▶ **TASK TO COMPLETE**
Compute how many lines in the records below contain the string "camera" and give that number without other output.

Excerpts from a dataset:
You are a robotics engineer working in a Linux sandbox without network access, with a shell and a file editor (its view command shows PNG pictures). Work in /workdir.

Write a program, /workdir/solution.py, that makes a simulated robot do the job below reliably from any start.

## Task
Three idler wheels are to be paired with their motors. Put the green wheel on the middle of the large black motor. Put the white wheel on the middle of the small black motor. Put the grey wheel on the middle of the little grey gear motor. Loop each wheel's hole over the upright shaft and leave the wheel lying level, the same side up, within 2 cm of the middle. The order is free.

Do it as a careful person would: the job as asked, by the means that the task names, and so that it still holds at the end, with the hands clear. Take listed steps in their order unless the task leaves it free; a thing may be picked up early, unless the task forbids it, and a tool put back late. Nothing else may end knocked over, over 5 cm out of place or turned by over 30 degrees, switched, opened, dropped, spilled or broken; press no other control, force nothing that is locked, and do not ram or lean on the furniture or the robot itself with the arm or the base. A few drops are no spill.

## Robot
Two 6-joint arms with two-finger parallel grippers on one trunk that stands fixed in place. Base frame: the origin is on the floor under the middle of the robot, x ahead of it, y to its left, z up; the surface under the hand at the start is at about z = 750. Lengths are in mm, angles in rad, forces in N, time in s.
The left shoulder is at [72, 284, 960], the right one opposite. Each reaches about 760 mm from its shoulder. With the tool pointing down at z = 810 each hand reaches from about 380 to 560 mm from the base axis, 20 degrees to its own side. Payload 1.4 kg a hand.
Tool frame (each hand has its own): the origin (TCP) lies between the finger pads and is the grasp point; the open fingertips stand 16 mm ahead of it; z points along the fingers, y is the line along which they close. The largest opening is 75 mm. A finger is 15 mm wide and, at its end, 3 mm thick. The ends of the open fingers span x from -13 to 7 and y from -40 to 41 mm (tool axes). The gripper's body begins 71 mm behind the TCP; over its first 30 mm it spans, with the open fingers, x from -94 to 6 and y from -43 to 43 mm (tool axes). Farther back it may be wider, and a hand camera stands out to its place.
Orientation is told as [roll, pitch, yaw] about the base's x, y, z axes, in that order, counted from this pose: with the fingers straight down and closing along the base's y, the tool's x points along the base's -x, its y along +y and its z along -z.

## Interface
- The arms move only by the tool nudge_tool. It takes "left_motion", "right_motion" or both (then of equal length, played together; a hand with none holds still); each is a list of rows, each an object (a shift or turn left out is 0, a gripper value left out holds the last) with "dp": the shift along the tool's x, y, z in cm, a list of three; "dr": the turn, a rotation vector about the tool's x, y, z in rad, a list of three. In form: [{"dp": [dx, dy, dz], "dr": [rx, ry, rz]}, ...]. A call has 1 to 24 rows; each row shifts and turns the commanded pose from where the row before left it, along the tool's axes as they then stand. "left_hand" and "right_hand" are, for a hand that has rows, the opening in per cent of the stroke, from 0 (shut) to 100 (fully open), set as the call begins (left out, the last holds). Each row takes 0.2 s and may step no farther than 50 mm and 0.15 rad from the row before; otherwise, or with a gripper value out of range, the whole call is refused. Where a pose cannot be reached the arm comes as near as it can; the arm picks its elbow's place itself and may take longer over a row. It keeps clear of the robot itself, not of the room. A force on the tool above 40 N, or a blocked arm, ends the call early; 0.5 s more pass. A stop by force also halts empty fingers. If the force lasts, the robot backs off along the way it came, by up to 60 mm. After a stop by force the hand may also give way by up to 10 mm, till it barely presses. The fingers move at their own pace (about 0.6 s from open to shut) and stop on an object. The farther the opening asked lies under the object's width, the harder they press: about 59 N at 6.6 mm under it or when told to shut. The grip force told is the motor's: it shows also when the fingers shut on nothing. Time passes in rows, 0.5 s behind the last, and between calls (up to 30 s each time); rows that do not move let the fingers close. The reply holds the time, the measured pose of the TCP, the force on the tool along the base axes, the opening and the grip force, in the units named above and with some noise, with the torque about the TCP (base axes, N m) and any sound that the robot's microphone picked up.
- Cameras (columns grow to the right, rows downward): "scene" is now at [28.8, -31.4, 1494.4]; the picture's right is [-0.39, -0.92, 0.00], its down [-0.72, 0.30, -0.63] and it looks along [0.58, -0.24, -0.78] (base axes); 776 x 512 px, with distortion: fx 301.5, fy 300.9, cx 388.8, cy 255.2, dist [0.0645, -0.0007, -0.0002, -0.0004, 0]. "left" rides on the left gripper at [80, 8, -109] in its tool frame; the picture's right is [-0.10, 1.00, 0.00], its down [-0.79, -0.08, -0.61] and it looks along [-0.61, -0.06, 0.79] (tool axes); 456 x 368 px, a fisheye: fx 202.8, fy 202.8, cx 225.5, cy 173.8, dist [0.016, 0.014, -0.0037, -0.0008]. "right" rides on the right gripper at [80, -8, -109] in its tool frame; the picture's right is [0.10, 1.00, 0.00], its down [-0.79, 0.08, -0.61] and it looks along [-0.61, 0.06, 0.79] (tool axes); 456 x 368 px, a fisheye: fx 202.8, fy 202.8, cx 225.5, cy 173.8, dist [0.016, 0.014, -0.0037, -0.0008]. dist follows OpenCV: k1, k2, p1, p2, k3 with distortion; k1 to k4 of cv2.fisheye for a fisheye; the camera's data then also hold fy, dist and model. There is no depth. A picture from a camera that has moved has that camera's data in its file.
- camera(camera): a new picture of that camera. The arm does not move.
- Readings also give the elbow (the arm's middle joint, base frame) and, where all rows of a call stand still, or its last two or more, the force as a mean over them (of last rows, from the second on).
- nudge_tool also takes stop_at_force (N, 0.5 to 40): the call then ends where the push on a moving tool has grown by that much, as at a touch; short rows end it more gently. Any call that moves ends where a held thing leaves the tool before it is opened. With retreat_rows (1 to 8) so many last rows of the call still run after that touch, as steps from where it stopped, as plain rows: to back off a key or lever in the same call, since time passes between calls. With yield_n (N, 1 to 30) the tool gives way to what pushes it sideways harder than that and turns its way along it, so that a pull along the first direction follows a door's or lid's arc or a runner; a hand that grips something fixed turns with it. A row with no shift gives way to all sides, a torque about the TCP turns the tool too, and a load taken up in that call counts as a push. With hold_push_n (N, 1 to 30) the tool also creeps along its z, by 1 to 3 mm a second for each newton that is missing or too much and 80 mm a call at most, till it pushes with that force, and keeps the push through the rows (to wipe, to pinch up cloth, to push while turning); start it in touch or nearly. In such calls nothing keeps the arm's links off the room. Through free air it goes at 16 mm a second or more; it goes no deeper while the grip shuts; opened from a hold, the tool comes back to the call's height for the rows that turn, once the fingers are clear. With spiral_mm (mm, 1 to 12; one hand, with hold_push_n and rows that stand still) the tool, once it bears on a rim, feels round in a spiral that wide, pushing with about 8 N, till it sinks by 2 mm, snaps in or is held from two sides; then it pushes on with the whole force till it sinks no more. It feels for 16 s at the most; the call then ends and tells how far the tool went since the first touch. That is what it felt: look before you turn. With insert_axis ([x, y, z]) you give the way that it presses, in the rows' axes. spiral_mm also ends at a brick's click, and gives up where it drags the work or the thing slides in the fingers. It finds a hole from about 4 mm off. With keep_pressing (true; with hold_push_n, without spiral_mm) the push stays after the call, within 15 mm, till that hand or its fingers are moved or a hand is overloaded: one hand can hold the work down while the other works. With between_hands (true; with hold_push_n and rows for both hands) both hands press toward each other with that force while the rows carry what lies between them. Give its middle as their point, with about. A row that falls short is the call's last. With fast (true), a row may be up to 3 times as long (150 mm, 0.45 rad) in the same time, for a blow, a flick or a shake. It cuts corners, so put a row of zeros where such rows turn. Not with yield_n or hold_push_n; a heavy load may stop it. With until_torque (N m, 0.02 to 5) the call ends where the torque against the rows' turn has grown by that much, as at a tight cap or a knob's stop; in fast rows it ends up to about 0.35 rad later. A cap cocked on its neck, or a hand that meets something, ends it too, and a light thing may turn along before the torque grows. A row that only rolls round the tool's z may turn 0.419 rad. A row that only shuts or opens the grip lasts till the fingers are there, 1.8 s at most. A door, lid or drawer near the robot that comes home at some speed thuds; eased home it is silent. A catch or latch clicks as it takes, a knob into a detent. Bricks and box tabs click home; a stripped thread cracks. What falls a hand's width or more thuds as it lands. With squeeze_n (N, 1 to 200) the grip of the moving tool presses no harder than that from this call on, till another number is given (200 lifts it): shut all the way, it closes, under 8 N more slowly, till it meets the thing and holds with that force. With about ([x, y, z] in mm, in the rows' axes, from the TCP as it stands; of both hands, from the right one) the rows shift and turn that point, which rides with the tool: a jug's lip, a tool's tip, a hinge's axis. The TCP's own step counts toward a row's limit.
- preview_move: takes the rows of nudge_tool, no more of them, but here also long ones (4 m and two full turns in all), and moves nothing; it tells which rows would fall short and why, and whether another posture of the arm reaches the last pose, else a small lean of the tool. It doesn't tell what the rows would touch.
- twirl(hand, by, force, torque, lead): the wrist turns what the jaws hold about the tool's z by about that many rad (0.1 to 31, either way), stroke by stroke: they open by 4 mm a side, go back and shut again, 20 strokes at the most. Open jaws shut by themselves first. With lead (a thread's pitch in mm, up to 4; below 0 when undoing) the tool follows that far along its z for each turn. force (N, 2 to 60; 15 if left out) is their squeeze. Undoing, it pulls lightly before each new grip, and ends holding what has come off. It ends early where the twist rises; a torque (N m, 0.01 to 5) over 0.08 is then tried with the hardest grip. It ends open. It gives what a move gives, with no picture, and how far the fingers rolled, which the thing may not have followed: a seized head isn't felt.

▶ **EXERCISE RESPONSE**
3